Before Richard could stop her, she darted down the hallway to investigate. The cocoon of lamplight went with her as she trotted down the hallway, looking as if she were in a glowing bubble floating through the underworld. When she came to a doorway she turned to immediately disappear inside. He could see only the light through the opening moving about as she searched inside.

After a long moment of silence she emerged. “Nothing,” she called back, her voice echoing. “It looks just like the other room we saw.”

She moved down the hallway and looked in a half dozen of the other openings spaced at irregular intervals. After emerging from

each she called back to report that it was empty. She searched all of the rooms in the area before finally returning.

Vale pointed a thumb back over her shoulder. “There are more intersections down there. I saw more dark doorways down other halls. Should I go look in them?”

“We shouldn’t waste time looking in all of the rooms and down all the passageways,” Nicci said. “There is no telling how many there might be, and the rooms aren’t what matters. What really matters is that we get out of here.”

“Which way do you think we should go?” Kahlan asked him.

Richard stared off into the darkness. He knew how easy it was to become lost in a place you didn’t know, especially a place with no landmarks to enable you to keep track or orient yourself. Wandering aimlessly was dangerous.

“I have no way of knowing for sure. For now, let’s keep going straight.”

They soon came to another cloth hanging to their left. When Richard pulled it aside he saw yet another pitch-black hallway. He let the cloth drop back so he could look at the symbols. These were facing toward him. Some he recognized as messages of comfort of a sort–he wasn’t exactly sure of what they were trying to convey–and other symbols he didn’t think he had ever seen before.

He gestured at the symbols before looking over his shoulder at Nicci. “Do you know what these mean?

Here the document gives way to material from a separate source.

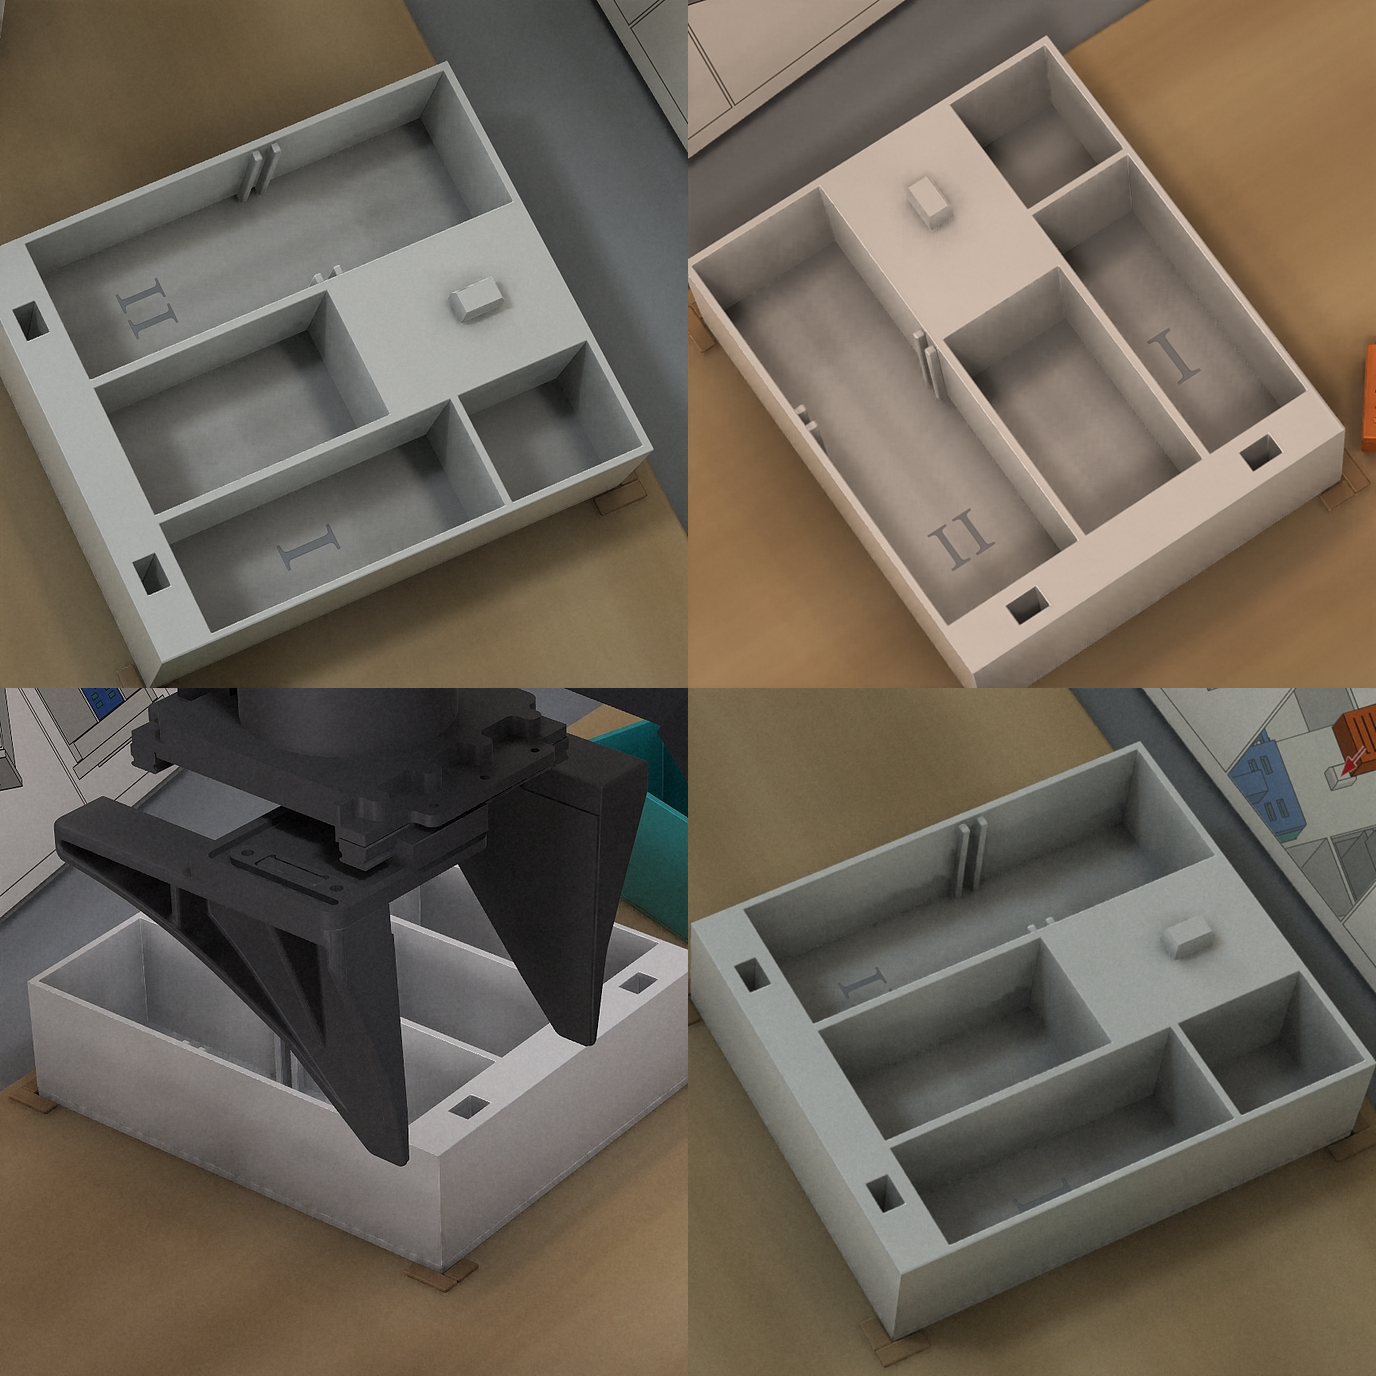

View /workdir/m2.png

They look like they are meant to be comforting.”

“That’s right. They are attractant spells.”

“Attractant spells?” Kahlan asked. “What are they attracting?”

“Spirits.” Nicci flicked a hand back the way they had come. “Some of the spell-forms, like back at the well room, are meant to keep spirits away. These are the opposite. They are meant to attract spirits.”

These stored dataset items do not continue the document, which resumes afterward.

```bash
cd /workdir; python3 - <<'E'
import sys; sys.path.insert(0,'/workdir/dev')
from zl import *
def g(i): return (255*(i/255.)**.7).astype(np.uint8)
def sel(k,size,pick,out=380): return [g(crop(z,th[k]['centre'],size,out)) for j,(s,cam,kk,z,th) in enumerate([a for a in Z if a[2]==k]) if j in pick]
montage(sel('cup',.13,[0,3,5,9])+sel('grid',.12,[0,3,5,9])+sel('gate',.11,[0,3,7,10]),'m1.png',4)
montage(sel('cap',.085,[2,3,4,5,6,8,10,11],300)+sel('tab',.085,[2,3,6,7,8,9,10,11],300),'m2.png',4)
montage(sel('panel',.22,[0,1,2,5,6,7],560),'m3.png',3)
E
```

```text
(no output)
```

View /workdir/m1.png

Richard imagined they must be something like fishing nets. What he couldn’t figure out was why these were placed in the underground rooms to attract spirits, and others meant to keep them out.

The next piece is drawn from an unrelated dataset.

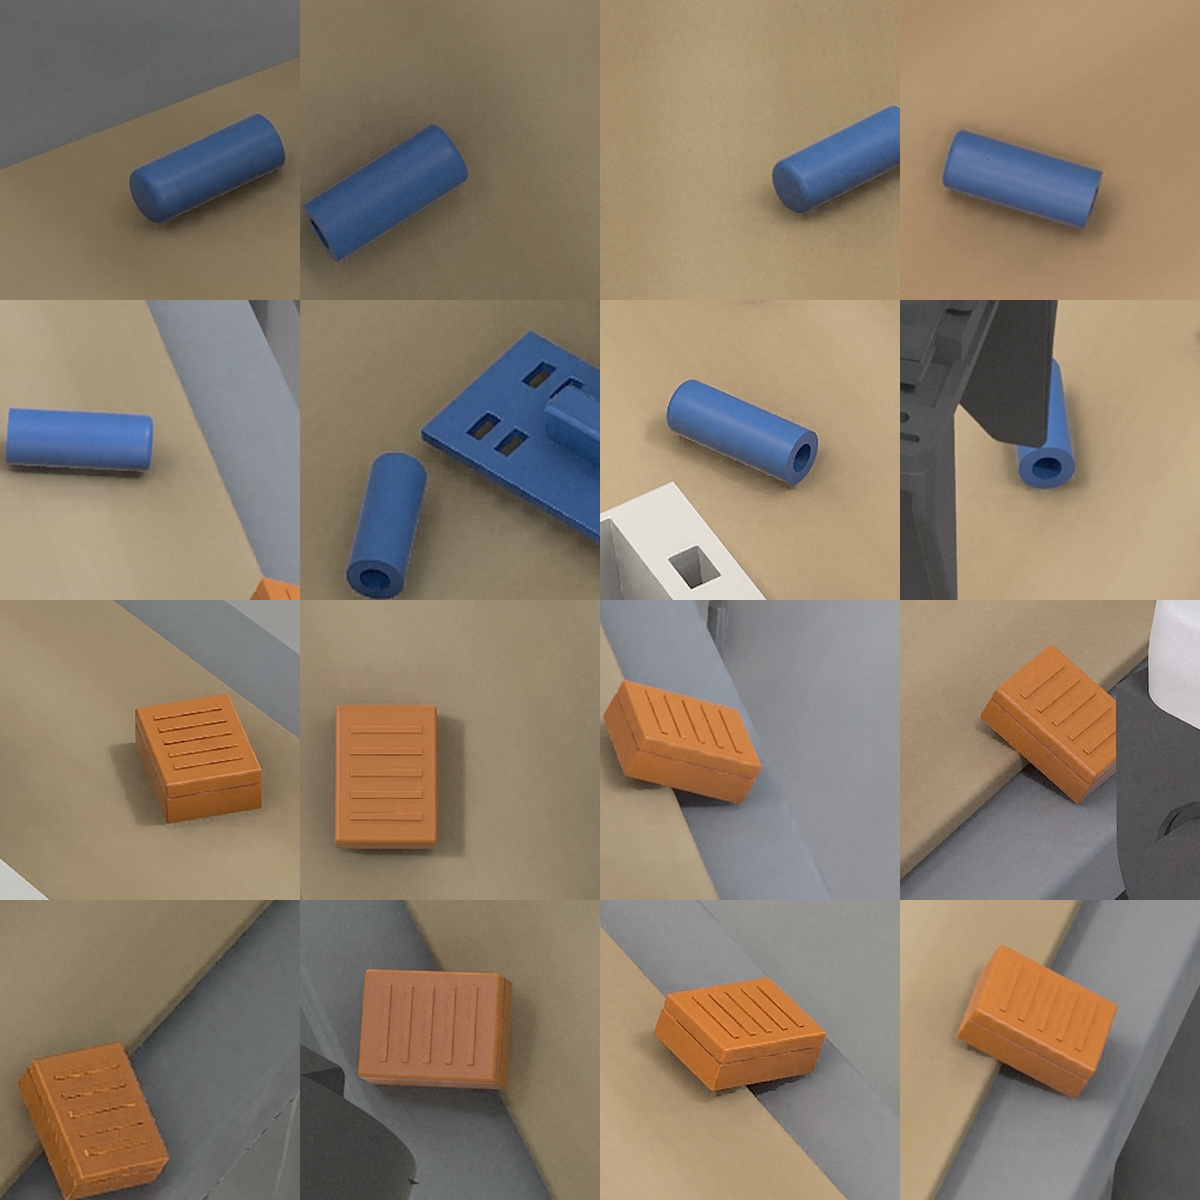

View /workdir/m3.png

As they moved on into the darkness the hallway made an abrupt right turn just before a cloth hanging across their way ahead, but when he pulled it aside there was only a wall. Since the hallway didn’t continue on straight, they had to take the turn. They encountered more rooms, the doorways of many covered with the strange hanging cloth. Some were the silky material, while others were heavier material, something like burlap.